DESCRIPTION
L'histoire véridique et désopilante d'un chauve précoce.
Que peut-on perdre à la sortie de l'adolescence ? Son temps, ses illusions, son pucelage, ses copains, sa grand mère, son amour, ses lunettes, son portefeuille, tout à la fois si cela chante. Mais ses cheveux ! Je ne laisserai dire à personne que vingt ans est le plus bel âge pour les avoir vus folâtrer un soir d'hiver sur une moquette grenat de la rue Marx-Dormoy...
À vingt ans, Philippe Eliakim a vu tomber une à une les longues boucles blondes dont il était si fier... De cette traumatisante expérience et des années de déplumage qui s'en suivirent, il tire aujourd'hui un récit personnel, original et décalé.

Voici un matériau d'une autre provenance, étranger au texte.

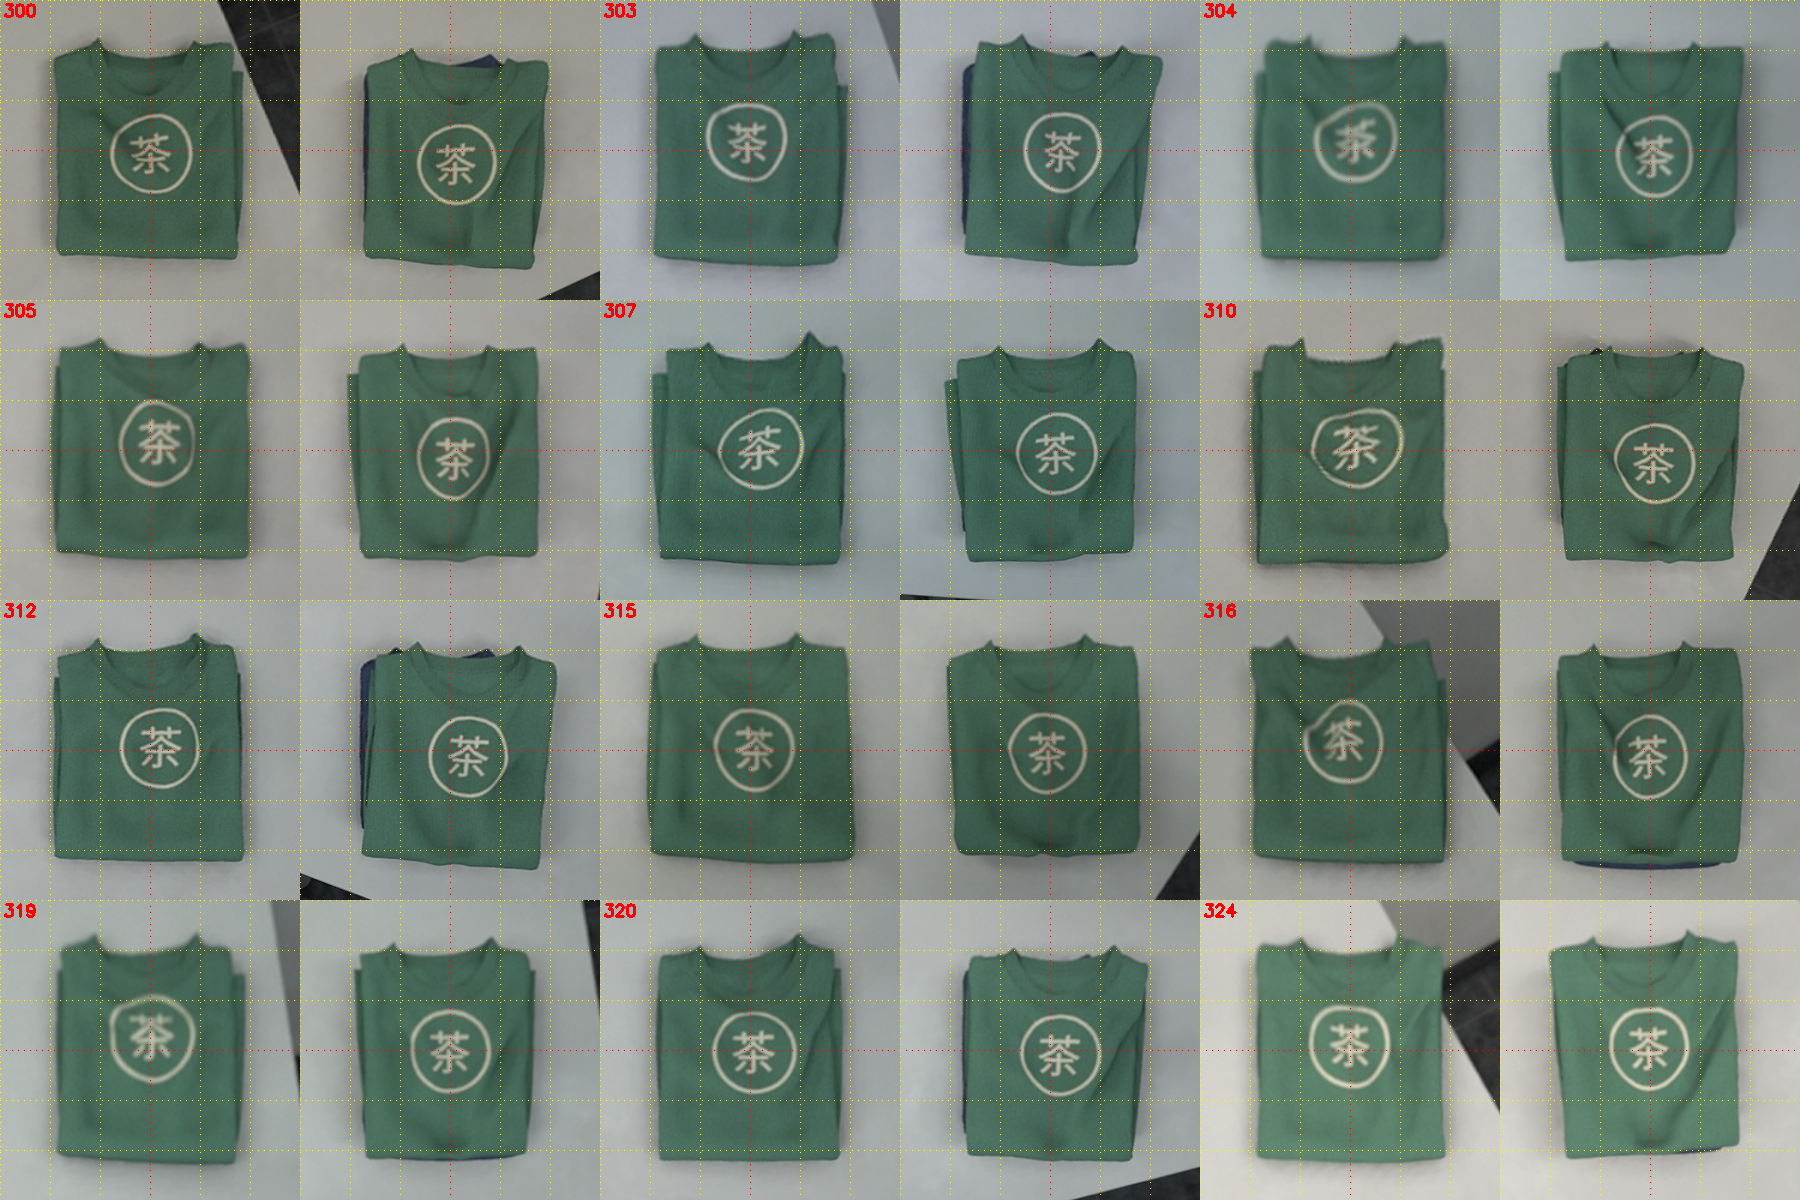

Avec finesse et humour, il ne nous cache rien de ses nombreuses et infructueuses tentatives de soins et de camouflage, de ses lectures médicales, de ses problèmes de séduction, de ses obsessionnelles recherches sur les chauves à travers les âges, de leur maniaque classification (des semi-tondus aux grands chauves)... Un livre à offrir à tous les hommes sans exception pour les faire rire sur un de leur plus gros sujet d'angoisse.
Il s'appelait Skipper-Magnus et il n'avait plus un poil sur le caillou. À la façon désolée dont il nous faisait répéter les idiomes shakespeariens, nous devinions qu'il souffrait de ce double boulet, un nom à dormir debout et une coiffure à coucher dehors, à moins que ce ne fût l'inverse.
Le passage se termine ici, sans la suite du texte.